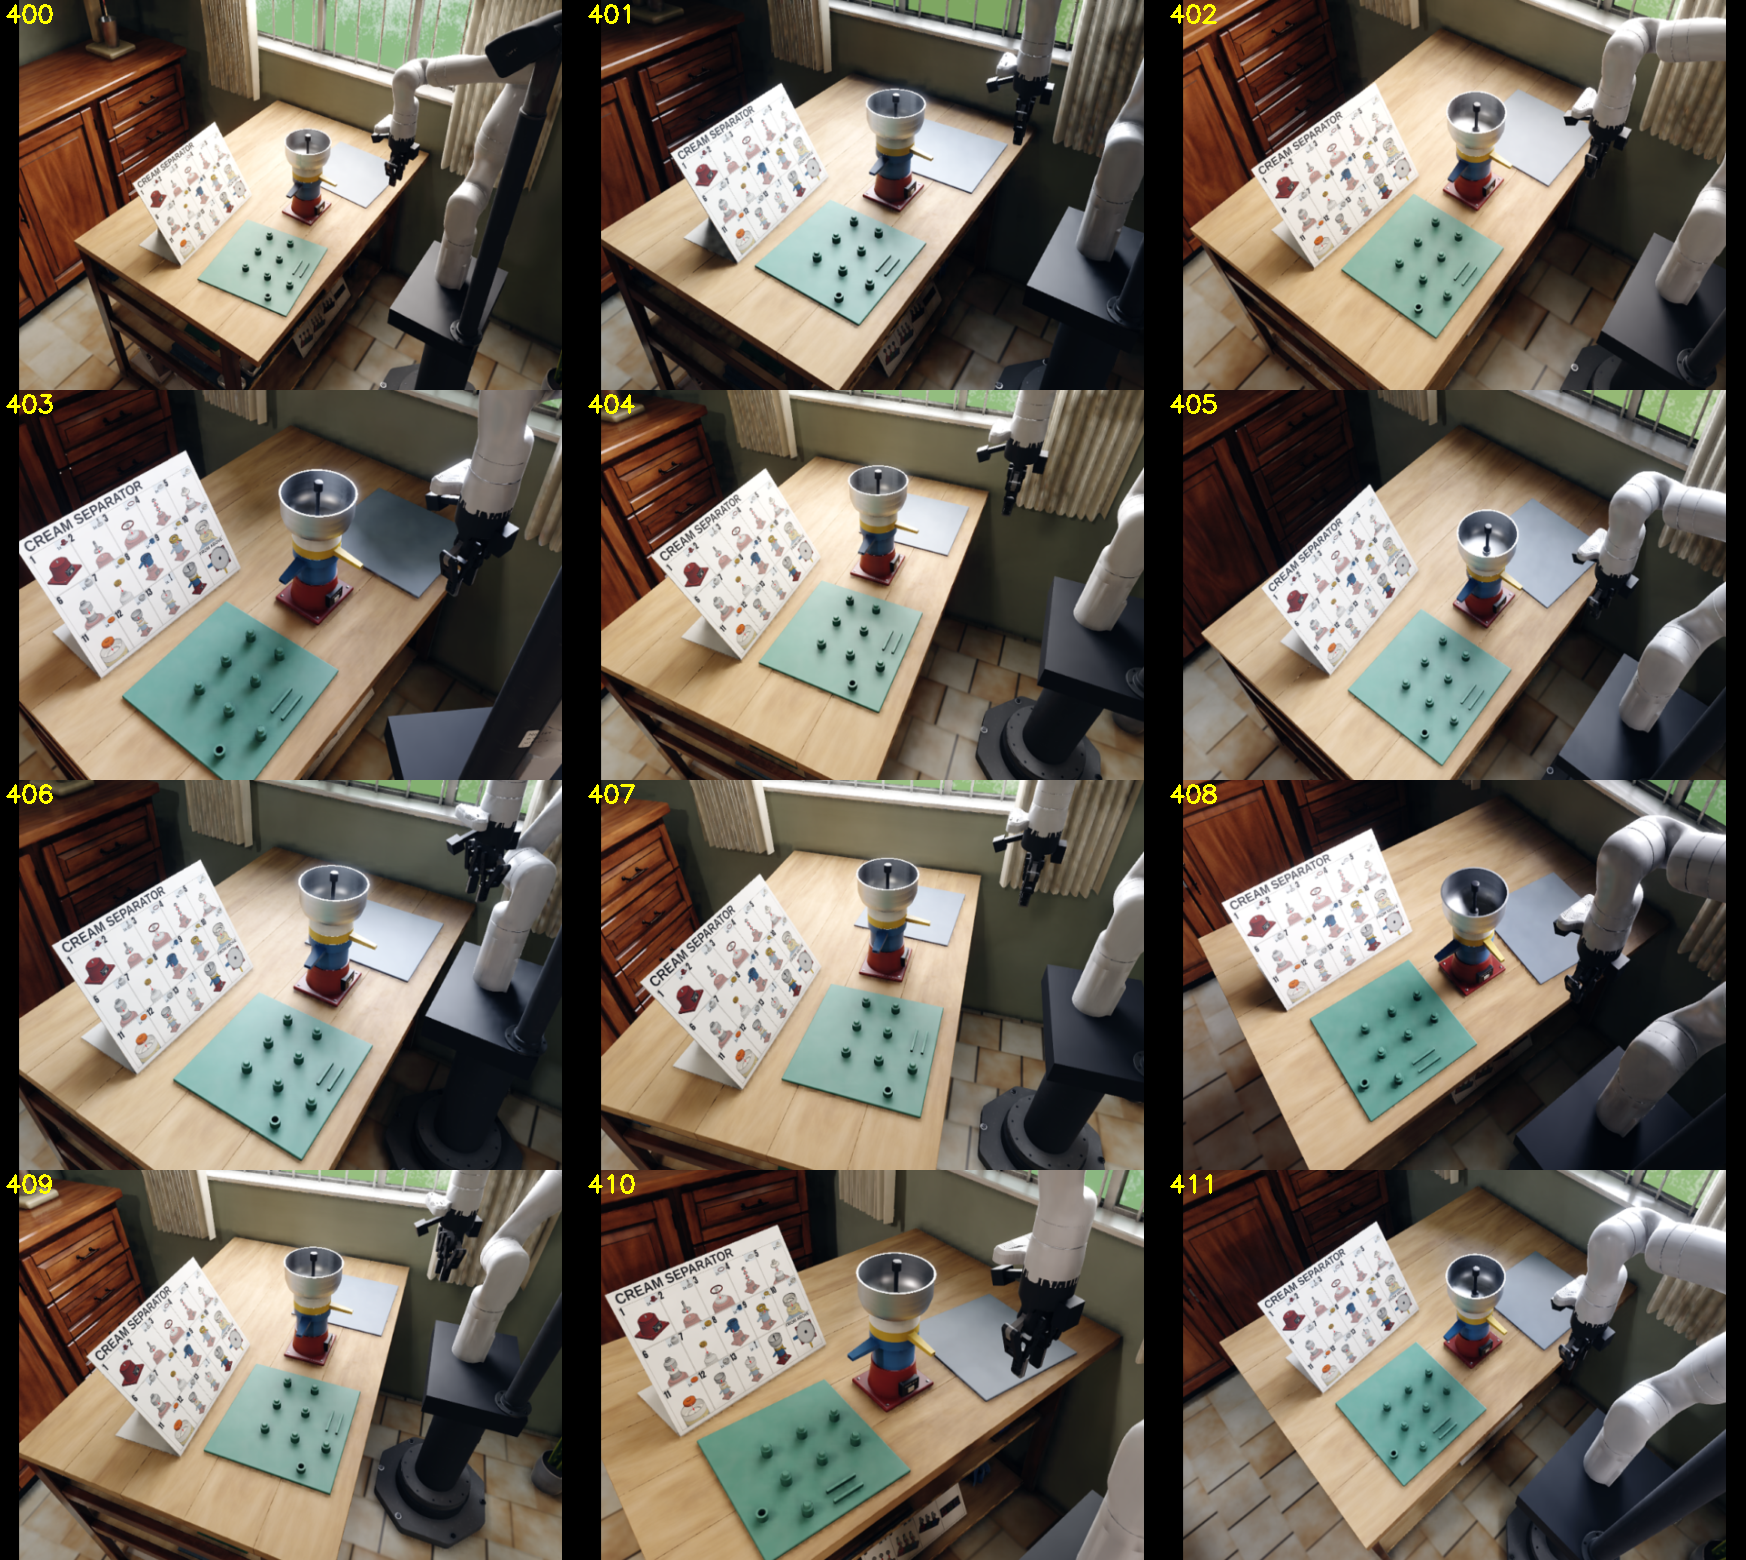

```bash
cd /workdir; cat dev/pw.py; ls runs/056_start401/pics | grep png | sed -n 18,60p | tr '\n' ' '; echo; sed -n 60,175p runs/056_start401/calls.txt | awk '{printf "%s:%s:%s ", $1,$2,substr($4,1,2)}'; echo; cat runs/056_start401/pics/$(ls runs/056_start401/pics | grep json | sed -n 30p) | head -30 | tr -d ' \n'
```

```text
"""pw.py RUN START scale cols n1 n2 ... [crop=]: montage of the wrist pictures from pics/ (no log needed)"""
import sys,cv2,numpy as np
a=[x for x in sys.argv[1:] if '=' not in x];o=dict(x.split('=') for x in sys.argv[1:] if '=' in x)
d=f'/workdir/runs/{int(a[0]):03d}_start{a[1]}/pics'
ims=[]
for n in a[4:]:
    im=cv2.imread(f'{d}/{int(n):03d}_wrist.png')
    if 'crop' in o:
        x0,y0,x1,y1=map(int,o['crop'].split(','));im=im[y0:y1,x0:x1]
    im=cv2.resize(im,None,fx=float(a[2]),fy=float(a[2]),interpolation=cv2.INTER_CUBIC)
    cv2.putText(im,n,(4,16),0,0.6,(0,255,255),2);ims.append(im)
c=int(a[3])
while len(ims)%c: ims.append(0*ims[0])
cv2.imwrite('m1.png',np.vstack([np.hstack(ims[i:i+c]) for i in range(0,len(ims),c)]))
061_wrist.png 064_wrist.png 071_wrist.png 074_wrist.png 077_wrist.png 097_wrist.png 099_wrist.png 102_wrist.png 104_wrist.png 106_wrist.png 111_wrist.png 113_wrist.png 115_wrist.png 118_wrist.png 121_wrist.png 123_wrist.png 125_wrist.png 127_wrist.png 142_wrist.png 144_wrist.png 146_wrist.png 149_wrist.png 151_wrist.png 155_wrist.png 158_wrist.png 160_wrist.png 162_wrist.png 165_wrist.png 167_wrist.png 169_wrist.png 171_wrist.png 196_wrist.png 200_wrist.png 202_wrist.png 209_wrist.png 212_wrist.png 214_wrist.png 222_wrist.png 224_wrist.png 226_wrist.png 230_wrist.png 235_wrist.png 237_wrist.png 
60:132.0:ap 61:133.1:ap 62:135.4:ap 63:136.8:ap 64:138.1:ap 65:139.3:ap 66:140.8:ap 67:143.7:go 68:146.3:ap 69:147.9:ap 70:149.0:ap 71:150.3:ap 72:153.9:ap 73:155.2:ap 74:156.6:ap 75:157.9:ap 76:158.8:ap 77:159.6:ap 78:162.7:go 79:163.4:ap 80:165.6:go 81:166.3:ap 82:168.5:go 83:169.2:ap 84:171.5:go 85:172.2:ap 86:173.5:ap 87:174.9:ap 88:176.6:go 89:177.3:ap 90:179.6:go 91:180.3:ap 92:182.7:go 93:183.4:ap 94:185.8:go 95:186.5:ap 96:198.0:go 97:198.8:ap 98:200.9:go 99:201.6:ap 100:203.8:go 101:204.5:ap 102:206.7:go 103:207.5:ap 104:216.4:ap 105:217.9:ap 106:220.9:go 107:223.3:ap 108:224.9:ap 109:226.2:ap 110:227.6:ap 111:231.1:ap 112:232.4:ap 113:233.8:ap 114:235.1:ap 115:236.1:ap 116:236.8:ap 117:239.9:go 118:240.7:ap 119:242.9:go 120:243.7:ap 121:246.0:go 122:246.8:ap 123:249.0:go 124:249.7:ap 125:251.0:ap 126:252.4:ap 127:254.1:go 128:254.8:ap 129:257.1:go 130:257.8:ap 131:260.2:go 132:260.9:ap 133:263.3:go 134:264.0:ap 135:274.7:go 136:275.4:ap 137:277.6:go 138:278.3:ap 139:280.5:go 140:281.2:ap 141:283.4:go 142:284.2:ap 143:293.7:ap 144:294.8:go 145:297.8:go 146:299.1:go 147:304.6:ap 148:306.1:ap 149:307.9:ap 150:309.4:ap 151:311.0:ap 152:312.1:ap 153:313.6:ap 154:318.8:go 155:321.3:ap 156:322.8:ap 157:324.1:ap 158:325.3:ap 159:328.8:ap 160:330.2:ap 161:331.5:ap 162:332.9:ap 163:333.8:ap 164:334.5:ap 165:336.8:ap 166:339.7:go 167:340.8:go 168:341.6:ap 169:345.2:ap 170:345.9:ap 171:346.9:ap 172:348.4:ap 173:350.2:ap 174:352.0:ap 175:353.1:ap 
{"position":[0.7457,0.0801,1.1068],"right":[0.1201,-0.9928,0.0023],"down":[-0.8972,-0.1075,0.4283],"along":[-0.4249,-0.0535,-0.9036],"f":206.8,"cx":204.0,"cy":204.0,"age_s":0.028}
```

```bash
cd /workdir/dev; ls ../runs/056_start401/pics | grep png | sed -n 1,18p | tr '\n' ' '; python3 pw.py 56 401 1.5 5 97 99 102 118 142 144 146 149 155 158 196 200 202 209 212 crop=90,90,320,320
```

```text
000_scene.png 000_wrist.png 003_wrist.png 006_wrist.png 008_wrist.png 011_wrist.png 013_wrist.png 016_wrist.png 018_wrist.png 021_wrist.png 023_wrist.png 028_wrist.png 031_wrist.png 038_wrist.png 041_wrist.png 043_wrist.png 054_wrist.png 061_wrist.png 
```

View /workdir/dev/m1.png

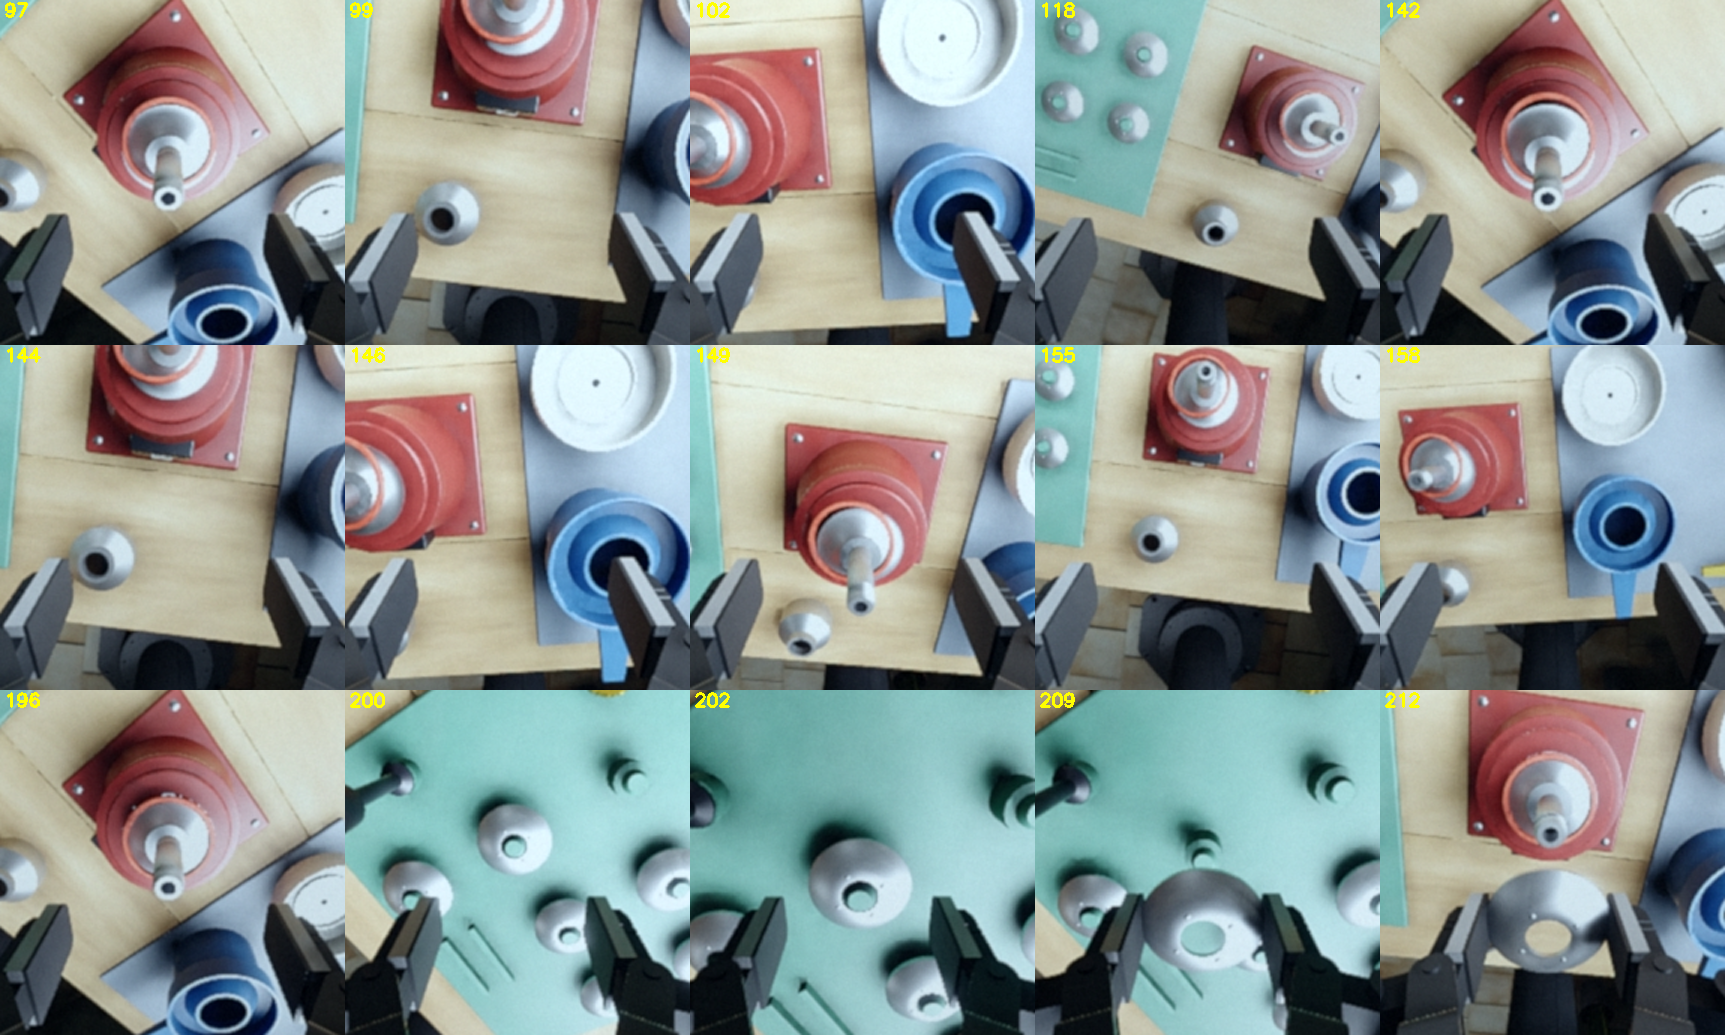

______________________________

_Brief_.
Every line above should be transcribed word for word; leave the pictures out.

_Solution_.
```bash
cd /workdir; cat dev/pw.py; ls runs/056_start401/pics | grep png | sed -n 18,60p | tr '\n' ' '; echo; sed -n 60,175p runs/056_start401/calls.txt | awk '{printf "%s:%s:%s ", $1,$2,substr($4,1,2)}'; echo; cat runs/056_start401/pics/$(ls runs/056_start401/pics | grep json | sed -n 30p) | head -30 | tr -d ' \n'
```

```text
"""pw.py RUN START scale cols n1 n2 ... [crop=]: montage of the wrist pictures from pics/ (no log needed)"""
import sys,cv2,numpy as np
a=[x for x in sys.argv[1:] if '=' not in x];o=dict(x.split('=') for x in sys.argv[1:] if '=' in x)
d=f'/workdir/runs/{int(a[0]):03d}_start{a[1]}/pics'
ims=[]
for n in a[4:]:
    im=cv2.imread(f'{d}/{int(n):03d}_wrist.png')
    if 'crop' in o:
        x0,y0,x1,y1=map(int,o['crop'].split(','));im=im[y0:y1,x0:x1]
    im=cv2.resize(im,None,fx=float(a[2]),fy=float(a[2]),interpolation=cv2.INTER_CUBIC)
    cv2.putText(im,n,(4,16),0,0.6,(0,255,255),2);ims.append(im)
c=int(a[3])
while len(ims)%c: ims.append(0*ims[0])
cv2.imwrite('m1.png',np.vstack([np.hstack(ims[i:i+c]) for i in range(0,len(ims),c)]))
061_wrist.png 064_wrist.png 071_wrist.png 074_wrist.png 077_wrist.png 097_wrist.png 099_wrist.png 102_wrist.png 104_wrist.png 106_wrist.png 111_wrist.png 113_wrist.png 115_wrist.png 118_wrist.png 121_wrist.png 123_wrist.png 125_wrist.png 127_wrist.png 142_wrist.png 144_wrist.png 146_wrist.png 149_wrist.png 151_wrist.png 155_wrist.png 158_wrist.png 160_wrist.png 162_wrist.png 165_wrist.png 167_wrist.png 169_wrist.png 171_wrist.png 196_wrist.png 200_wrist.png 202_wrist.png 209_wrist.png 212_wrist.png 214_wrist.png 222_wrist.png 224_wrist.png 226_wrist.png 230_wrist.png 235_wrist.png 237_wrist.png 
60:132.0:ap 61:133.1:ap 62:135.4:ap 63:136.8:ap 64:138.1:ap 65:139.3:ap 66:140.8:ap 67:143.7:go 68:146.3:ap 69:147.9:ap 70:149.0:ap 71:150.3:ap 72:153.9:ap 73:155.2:ap 74:156.6:ap 75:157.9:ap 76:158.8:ap 77:159.6:ap 78:162.7:go 79:163.4:ap 80:165.6:go 81:166.3:ap 82:168.5:go 83:169.2:ap 84:171.5:go 85:172.2:ap 86:173.5:ap 87:174.9:ap 88:176.6:go 89:177.3:ap 90:179.6:go 91:180.3:ap 92:182.7:go 93:183.4:ap 94:185.8:go 95:186.5:ap 96:198.0:go 97:198.8:ap 98:200.9:go 99:201.6:ap 100:203.8:go 101:204.5:ap 102:206.7:go 103:207.5:ap 104:216.4:ap 105:217.9:ap 106:220.9:go 107:223.3:ap 108:224.9:ap 109:226.2:ap 110:227.6:ap 111:231.1:ap 112:232.4:ap 113:233.8:ap 114:235.1:ap 115:236.1:ap 116:236.8:ap 117:239.9:go 118:240.7:ap 119:242.9:go 120:243.7:ap 121:246.0:go 122:246.8:ap 123:249.0:go 124:249.7:ap 125:251.0:ap 126:252.4:ap 127:254.1:go 128:254.8:ap 129:257.1:go 130:257.8:ap 131:260.2:go 132:260.9:ap 133:263.3:go 134:264.0:ap 135:274.7:go 136:275.4:ap 137:277.6:go 138:278.3:ap 139:280.5:go 140:281.2:ap 141:283.4:go 142:284.2:ap 143:293.7:ap 144:294.8:go 145:297.8:go 146:299.1:go 147:304.6:ap 148:306.1:ap 149:307.9:ap 150:309.4:ap 151:311.0:ap 152:312.1:ap 153:313.6:ap 154:318.8:go 155:321.3:ap 156:322.8:ap 157:324.1:ap 158:325.3:ap 159:328.8:ap 160:330.2:ap 161:331.5:ap 162:332.9:ap 163:333.8:ap 164:334.5:ap 165:336.8:ap 166:339.7:go 167:340.8:go 168:341.6:ap 169:345.2:ap 170:345.9:ap 171:346.9:ap 172:348.4:ap 173:350.2:ap 174:352.0:ap 175:353.1:ap 
{"position":[0.7457,0.0801,1.1068],"right":[0.1201,-0.9928,0.0023],"down":[-0.8972,-0.1075,0.4283],"along":[-0.4249,-0.0535,-0.9036],"f":206.8,"cx":204.0,"cy":204.0,"age_s":0.028}
```

```bash
cd /workdir/dev; ls ../runs/056_start401/pics | grep png | sed -n 1,18p | tr '\n' ' '; python3 pw.py 56 401 1.5 5 97 99 102 118 142 144 146 149 155 158 196 200 202 209 212 crop=90,90,320,320
```

```text
000_scene.png 000_wrist.png 003_wrist.png 006_wrist.png 008_wrist.png 011_wrist.png 013_wrist.png 016_wrist.png 018_wrist.png 021_wrist.png 023_wrist.png 028_wrist.png 031_wrist.png 038_wrist.png 041_wrist.png 043_wrist.png 054_wrist.png 061_wrist.png 
```

View /workdir/dev/m1.png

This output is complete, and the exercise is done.